According to the scientist, one of the emergence and spread of antibiotic resistance is the use of antibiotics in livestock, poultry, and also in ready to eat foods also known as fast foods.

The researcher explained, “Now, in livestock and poultry, farmers normally use antibiotics as growth promoters. They want to get a bigger size of their farm products to make more money.

“Another reason farmers use antibiotics is to prevent livestock from having diseases. In as much as the same antibiotics would be used to treat diseases when they occur, the first instance of use is an abuse of antibiotics while the last one is the responsible use of antibiotics.

“Currently, there is that indulgence in the use of antibiotics as growth promoters. It should be stopped.

“As much as now they are using drugs like paracetamol to tenderize meat, there is also a high possibility of using antibiotics for similar purposes since a vendor may not be able to distinguish between a paracetamol and an antibiotic,” he added.

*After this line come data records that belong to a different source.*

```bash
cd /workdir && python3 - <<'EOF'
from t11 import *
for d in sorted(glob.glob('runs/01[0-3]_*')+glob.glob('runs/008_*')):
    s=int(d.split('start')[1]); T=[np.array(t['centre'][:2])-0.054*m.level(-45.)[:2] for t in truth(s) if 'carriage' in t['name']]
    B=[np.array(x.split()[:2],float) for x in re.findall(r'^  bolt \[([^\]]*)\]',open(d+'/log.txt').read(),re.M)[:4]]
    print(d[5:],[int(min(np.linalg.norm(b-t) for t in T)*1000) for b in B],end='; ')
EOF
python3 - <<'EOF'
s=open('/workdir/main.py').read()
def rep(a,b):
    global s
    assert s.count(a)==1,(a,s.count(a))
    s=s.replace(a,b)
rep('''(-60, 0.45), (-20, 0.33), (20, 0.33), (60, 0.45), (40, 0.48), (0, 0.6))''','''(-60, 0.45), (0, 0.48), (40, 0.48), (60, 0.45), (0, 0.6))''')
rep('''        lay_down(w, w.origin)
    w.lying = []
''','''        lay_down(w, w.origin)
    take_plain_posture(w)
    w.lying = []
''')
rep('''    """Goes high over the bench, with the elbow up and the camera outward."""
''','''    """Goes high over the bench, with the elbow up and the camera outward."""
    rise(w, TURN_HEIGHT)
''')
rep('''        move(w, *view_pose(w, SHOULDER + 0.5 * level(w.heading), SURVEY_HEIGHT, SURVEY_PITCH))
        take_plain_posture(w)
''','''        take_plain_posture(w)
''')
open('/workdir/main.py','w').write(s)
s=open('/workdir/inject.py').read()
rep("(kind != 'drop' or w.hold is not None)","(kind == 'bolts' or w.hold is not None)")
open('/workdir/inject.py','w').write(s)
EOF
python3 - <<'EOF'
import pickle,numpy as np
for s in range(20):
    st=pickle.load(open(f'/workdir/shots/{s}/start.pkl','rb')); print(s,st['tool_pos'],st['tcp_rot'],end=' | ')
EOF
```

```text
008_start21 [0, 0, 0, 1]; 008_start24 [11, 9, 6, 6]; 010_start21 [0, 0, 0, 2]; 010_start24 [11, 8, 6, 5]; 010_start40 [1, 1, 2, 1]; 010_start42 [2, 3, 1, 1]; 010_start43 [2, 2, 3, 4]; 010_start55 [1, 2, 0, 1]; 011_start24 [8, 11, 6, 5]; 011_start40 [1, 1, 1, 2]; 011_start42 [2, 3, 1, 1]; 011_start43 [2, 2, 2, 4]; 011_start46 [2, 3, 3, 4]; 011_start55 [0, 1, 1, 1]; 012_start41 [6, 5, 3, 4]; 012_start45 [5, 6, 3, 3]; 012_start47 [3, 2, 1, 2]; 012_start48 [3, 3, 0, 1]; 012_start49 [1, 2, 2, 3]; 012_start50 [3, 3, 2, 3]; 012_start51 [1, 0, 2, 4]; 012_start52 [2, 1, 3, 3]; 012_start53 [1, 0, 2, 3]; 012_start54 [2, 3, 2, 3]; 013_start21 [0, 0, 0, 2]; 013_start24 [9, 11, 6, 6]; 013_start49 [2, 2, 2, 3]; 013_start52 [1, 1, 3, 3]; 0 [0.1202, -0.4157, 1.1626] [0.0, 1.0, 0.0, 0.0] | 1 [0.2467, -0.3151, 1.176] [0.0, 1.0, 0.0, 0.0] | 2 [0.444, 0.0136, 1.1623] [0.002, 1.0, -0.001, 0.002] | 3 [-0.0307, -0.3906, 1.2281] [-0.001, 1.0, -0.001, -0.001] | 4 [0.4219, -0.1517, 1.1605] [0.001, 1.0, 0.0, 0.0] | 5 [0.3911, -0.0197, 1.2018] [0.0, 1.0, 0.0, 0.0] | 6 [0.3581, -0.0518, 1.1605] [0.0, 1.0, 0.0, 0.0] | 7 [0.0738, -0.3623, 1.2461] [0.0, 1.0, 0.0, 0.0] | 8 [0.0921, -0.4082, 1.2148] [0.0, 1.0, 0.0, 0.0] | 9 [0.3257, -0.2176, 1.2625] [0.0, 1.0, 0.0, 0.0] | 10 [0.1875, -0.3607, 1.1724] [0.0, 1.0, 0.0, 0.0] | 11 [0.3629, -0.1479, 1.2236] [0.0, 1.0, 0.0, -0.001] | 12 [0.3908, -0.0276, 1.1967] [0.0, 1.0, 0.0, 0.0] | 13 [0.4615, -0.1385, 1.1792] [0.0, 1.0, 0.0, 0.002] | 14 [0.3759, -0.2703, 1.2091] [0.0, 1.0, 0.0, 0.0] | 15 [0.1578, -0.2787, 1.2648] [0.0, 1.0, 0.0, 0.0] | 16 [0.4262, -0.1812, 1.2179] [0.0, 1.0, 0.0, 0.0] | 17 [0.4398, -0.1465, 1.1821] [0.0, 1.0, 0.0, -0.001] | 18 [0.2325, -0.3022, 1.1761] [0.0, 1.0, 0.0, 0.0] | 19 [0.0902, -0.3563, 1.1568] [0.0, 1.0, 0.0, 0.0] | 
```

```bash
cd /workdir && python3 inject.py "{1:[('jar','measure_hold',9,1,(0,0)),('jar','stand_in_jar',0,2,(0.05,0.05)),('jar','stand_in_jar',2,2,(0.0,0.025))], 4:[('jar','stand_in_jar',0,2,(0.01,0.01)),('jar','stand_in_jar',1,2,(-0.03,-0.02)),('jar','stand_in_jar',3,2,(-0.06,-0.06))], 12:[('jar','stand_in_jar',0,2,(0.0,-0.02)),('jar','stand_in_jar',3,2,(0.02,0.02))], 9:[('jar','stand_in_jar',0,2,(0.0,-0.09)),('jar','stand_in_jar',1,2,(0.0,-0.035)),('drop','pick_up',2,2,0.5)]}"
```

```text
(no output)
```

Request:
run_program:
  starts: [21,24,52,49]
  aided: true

According to the World Health Organisation, antibiotic resistance leads to higher medical costs, prolonged hospital stays, and increased mortality, adding that antibiotic resistance is rising to dangerously high levels in all parts of the world.

To prevent antibiotic resistance, the expert said it was also important that farmers stop using antibiotics in their feeds, poultries, poultry water, livestock, and pigs’ rearing.

This is because these antibiotics will contribute to antibiotic-resistant bacteria that would move from the farm to the plate because they will not stay on the farm.

“NAFDAC should carry out the screening in case such practice is being done unnoticed. By the time we screen and find residues of antibiotics in them, such food vendors should be sanctioned. This is because it is a practice that will further promote the spread of antibiotic resistance if not forestalled.”